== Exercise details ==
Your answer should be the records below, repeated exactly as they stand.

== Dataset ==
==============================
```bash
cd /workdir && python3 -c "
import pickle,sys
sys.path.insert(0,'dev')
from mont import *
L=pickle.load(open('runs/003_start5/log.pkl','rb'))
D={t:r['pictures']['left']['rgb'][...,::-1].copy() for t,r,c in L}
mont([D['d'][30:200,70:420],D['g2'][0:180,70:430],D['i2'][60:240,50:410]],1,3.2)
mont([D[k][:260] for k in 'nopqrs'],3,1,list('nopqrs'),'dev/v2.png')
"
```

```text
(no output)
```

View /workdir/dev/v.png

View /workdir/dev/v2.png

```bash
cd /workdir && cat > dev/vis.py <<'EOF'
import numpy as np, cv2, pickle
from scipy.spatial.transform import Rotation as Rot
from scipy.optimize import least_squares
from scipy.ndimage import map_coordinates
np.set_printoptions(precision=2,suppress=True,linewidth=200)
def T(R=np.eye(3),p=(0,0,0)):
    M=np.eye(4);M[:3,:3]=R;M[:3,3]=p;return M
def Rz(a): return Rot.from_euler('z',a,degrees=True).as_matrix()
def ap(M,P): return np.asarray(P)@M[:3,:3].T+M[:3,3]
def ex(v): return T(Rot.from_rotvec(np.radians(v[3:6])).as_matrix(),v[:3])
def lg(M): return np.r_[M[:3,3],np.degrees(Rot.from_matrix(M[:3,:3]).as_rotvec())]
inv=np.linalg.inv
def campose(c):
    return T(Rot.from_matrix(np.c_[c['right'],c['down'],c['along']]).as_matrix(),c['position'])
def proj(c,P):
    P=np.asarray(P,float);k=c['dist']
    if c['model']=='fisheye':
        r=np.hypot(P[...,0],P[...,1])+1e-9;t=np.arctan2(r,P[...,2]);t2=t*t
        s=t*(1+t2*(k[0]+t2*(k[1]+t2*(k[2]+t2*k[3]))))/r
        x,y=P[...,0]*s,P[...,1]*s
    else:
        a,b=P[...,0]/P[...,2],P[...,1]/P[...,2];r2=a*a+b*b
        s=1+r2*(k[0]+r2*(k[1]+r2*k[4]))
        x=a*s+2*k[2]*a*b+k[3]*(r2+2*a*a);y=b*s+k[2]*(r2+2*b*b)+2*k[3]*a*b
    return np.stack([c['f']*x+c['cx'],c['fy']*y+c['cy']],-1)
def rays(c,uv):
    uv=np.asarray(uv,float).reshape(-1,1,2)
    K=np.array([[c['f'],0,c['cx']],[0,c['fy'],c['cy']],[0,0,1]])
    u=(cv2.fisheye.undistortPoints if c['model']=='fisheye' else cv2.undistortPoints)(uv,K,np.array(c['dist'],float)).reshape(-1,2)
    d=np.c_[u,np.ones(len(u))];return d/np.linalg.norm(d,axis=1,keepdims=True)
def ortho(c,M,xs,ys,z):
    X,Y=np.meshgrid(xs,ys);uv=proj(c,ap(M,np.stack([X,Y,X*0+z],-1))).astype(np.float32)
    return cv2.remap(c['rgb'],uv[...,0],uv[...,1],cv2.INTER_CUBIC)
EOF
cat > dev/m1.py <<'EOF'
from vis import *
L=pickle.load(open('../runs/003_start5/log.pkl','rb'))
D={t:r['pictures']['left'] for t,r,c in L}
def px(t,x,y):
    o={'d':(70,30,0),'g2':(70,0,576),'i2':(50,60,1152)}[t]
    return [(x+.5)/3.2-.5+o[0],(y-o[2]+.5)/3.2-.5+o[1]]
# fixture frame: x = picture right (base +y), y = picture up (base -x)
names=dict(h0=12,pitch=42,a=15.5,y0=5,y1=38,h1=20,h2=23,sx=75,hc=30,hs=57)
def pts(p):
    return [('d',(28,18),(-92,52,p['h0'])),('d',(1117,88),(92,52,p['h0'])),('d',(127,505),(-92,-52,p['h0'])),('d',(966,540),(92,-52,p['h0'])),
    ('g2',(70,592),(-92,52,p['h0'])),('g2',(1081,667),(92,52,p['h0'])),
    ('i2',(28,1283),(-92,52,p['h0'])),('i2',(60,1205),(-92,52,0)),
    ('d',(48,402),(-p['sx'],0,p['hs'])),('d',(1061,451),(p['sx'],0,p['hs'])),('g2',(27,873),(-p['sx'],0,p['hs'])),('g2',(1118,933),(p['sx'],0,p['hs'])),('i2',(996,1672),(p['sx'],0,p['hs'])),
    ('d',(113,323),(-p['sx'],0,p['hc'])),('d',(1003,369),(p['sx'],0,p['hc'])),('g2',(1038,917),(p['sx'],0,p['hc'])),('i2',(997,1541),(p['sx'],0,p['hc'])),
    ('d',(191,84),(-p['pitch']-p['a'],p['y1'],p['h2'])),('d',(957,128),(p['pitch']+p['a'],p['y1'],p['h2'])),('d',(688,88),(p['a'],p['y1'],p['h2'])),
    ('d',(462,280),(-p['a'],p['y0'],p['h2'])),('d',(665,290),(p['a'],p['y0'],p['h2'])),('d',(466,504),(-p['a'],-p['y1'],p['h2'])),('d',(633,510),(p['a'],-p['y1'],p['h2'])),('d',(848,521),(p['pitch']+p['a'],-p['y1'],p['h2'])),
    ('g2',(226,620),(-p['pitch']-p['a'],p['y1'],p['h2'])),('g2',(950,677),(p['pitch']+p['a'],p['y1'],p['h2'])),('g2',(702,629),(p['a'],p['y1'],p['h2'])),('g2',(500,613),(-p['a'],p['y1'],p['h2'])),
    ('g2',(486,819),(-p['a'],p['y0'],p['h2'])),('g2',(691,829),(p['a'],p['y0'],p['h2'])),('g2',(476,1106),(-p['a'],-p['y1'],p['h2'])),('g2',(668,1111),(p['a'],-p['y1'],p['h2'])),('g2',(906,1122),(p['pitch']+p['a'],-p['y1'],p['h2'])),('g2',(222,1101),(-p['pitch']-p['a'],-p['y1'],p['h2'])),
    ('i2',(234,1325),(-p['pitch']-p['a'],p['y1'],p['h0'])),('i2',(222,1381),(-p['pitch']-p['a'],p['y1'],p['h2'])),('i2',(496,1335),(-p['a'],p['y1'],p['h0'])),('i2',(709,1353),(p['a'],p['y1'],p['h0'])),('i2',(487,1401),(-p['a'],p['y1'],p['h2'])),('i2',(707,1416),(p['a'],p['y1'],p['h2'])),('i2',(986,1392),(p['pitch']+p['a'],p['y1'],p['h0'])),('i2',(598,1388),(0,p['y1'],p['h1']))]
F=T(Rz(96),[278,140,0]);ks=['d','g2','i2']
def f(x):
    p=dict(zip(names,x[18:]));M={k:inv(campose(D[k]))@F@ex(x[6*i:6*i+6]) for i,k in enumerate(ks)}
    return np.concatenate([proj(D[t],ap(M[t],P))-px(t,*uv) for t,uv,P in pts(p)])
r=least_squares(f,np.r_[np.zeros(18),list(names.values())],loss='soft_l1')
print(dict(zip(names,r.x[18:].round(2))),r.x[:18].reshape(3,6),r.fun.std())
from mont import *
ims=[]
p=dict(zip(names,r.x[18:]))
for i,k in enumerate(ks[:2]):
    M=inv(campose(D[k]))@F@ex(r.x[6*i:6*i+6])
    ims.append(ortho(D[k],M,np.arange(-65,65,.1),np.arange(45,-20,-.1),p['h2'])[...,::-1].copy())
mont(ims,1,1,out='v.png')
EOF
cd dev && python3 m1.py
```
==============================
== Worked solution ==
```bash
cd /workdir && python3 -c "
import pickle,sys
sys.path.insert(0,'dev')
from mont import *
L=pickle.load(open('runs/003_start5/log.pkl','rb'))
D={t:r['pictures']['left']['rgb'][...,::-1].copy() for t,r,c in L}
mont([D['d'][30:200,70:420],D['g2'][0:180,70:430],D['i2'][60:240,50:410]],1,3.2)
mont([D[k][:260] for k in 'nopqrs'],3,1,list('nopqrs'),'dev/v2.png')
"
```

```text
(no output)
```

View /workdir/dev/v.png

View /workdir/dev/v2.png

```bash
cd /workdir && cat > dev/vis.py <<'EOF'
import numpy as np, cv2, pickle
from scipy.spatial.transform import Rotation as Rot
from scipy.optimize import least_squares
from scipy.ndimage import map_coordinates
np.set_printoptions(precision=2,suppress=True,linewidth=200)
def T(R=np.eye(3),p=(0,0,0)):
    M=np.eye(4);M[:3,:3]=R;M[:3,3]=p;return M
def Rz(a): return Rot.from_euler('z',a,degrees=True).as_matrix()
def ap(M,P): return np.asarray(P)@M[:3,:3].T+M[:3,3]
def ex(v): return T(Rot.from_rotvec(np.radians(v[3:6])).as_matrix(),v[:3])
def lg(M): return np.r_[M[:3,3],np.degrees(Rot.from_matrix(M[:3,:3]).as_rotvec())]
inv=np.linalg.inv
def campose(c):
    return T(Rot.from_matrix(np.c_[c['right'],c['down'],c['along']]).as_matrix(),c['position'])
def proj(c,P):
    P=np.asarray(P,float);k=c['dist']
    if c['model']=='fisheye':
        r=np.hypot(P[...,0],P[...,1])+1e-9;t=np.arctan2(r,P[...,2]);t2=t*t
        s=t*(1+t2*(k[0]+t2*(k[1]+t2*(k[2]+t2*k[3]))))/r
        x,y=P[...,0]*s,P[...,1]*s
    else:
        a,b=P[...,0]/P[...,2],P[...,1]/P[...,2];r2=a*a+b*b
        s=1+r2*(k[0]+r2*(k[1]+r2*k[4]))
        x=a*s+2*k[2]*a*b+k[3]*(r2+2*a*a);y=b*s+k[2]*(r2+2*b*b)+2*k[3]*a*b
    return np.stack([c['f']*x+c['cx'],c['fy']*y+c['cy']],-1)
def rays(c,uv):
    uv=np.asarray(uv,float).reshape(-1,1,2)
    K=np.array([[c['f'],0,c['cx']],[0,c['fy'],c['cy']],[0,0,1]])
    u=(cv2.fisheye.undistortPoints if c['model']=='fisheye' else cv2.undistortPoints)(uv,K,np.array(c['dist'],float)).reshape(-1,2)
    d=np.c_[u,np.ones(len(u))];return d/np.linalg.norm(d,axis=1,keepdims=True)
def ortho(c,M,xs,ys,z):
    X,Y=np.meshgrid(xs,ys);uv=proj(c,ap(M,np.stack([X,Y,X*0+z],-1))).astype(np.float32)
    return cv2.remap(c['rgb'],uv[...,0],uv[...,1],cv2.INTER_CUBIC)
EOF
cat > dev/m1.py <<'EOF'
from vis import *
L=pickle.load(open('../runs/003_start5/log.pkl','rb'))
D={t:r['pictures']['left'] for t,r,c in L}
def px(t,x,y):
    o={'d':(70,30,0),'g2':(70,0,576),'i2':(50,60,1152)}[t]
    return [(x+.5)/3.2-.5+o[0],(y-o[2]+.5)/3.2-.5+o[1]]
# fixture frame: x = picture right (base +y), y = picture up (base -x)
names=dict(h0=12,pitch=42,a=15.5,y0=5,y1=38,h1=20,h2=23,sx=75,hc=30,hs=57)
def pts(p):
    return [('d',(28,18),(-92,52,p['h0'])),('d',(1117,88),(92,52,p['h0'])),('d',(127,505),(-92,-52,p['h0'])),('d',(966,540),(92,-52,p['h0'])),
    ('g2',(70,592),(-92,52,p['h0'])),('g2',(1081,667),(92,52,p['h0'])),
    ('i2',(28,1283),(-92,52,p['h0'])),('i2',(60,1205),(-92,52,0)),
    ('d',(48,402),(-p['sx'],0,p['hs'])),('d',(1061,451),(p['sx'],0,p['hs'])),('g2',(27,873),(-p['sx'],0,p['hs'])),('g2',(1118,933),(p['sx'],0,p['hs'])),('i2',(996,1672),(p['sx'],0,p['hs'])),
    ('d',(113,323),(-p['sx'],0,p['hc'])),('d',(1003,369),(p['sx'],0,p['hc'])),('g2',(1038,917),(p['sx'],0,p['hc'])),('i2',(997,1541),(p['sx'],0,p['hc'])),
    ('d',(191,84),(-p['pitch']-p['a'],p['y1'],p['h2'])),('d',(957,128),(p['pitch']+p['a'],p['y1'],p['h2'])),('d',(688,88),(p['a'],p['y1'],p['h2'])),
    ('d',(462,280),(-p['a'],p['y0'],p['h2'])),('d',(665,290),(p['a'],p['y0'],p['h2'])),('d',(466,504),(-p['a'],-p['y1'],p['h2'])),('d',(633,510),(p['a'],-p['y1'],p['h2'])),('d',(848,521),(p['pitch']+p['a'],-p['y1'],p['h2'])),
    ('g2',(226,620),(-p['pitch']-p['a'],p['y1'],p['h2'])),('g2',(950,677),(p['pitch']+p['a'],p['y1'],p['h2'])),('g2',(702,629),(p['a'],p['y1'],p['h2'])),('g2',(500,613),(-p['a'],p['y1'],p['h2'])),
    ('g2',(486,819),(-p['a'],p['y0'],p['h2'])),('g2',(691,829),(p['a'],p['y0'],p['h2'])),('g2',(476,1106),(-p['a'],-p['y1'],p['h2'])),('g2',(668,1111),(p['a'],-p['y1'],p['h2'])),('g2',(906,1122),(p['pitch']+p['a'],-p['y1'],p['h2'])),('g2',(222,1101),(-p['pitch']-p['a'],-p['y1'],p['h2'])),
    ('i2',(234,1325),(-p['pitch']-p['a'],p['y1'],p['h0'])),('i2',(222,1381),(-p['pitch']-p['a'],p['y1'],p['h2'])),('i2',(496,1335),(-p['a'],p['y1'],p['h0'])),('i2',(709,1353),(p['a'],p['y1'],p['h0'])),('i2',(487,1401),(-p['a'],p['y1'],p['h2'])),('i2',(707,1416),(p['a'],p['y1'],p['h2'])),('i2',(986,1392),(p['pitch']+p['a'],p['y1'],p['h0'])),('i2',(598,1388),(0,p['y1'],p['h1']))]
F=T(Rz(96),[278,140,0]);ks=['d','g2','i2']
def f(x):
    p=dict(zip(names,x[18:]));M={k:inv(campose(D[k]))@F@ex(x[6*i:6*i+6]) for i,k in enumerate(ks)}
    return np.concatenate([proj(D[t],ap(M[t],P))-px(t,*uv) for t,uv,P in pts(p)])
r=least_squares(f,np.r_[np.zeros(18),list(names.values())],loss='soft_l1')
print(dict(zip(names,r.x[18:].round(2))),r.x[:18].reshape(3,6),r.fun.std())
from mont import *
ims=[]
p=dict(zip(names,r.x[18:]))
for i,k in enumerate(ks[:2]):
    M=inv(campose(D[k]))@F@ex(r.x[6*i:6*i+6])
    ims.append(ortho(D[k],M,np.arange(-65,65,.1),np.arange(45,-20,-.1),p['h2'])[...,::-1].copy())
mont(ims,1,1,out='v.png')
EOF
cd dev && python3 m1.py
```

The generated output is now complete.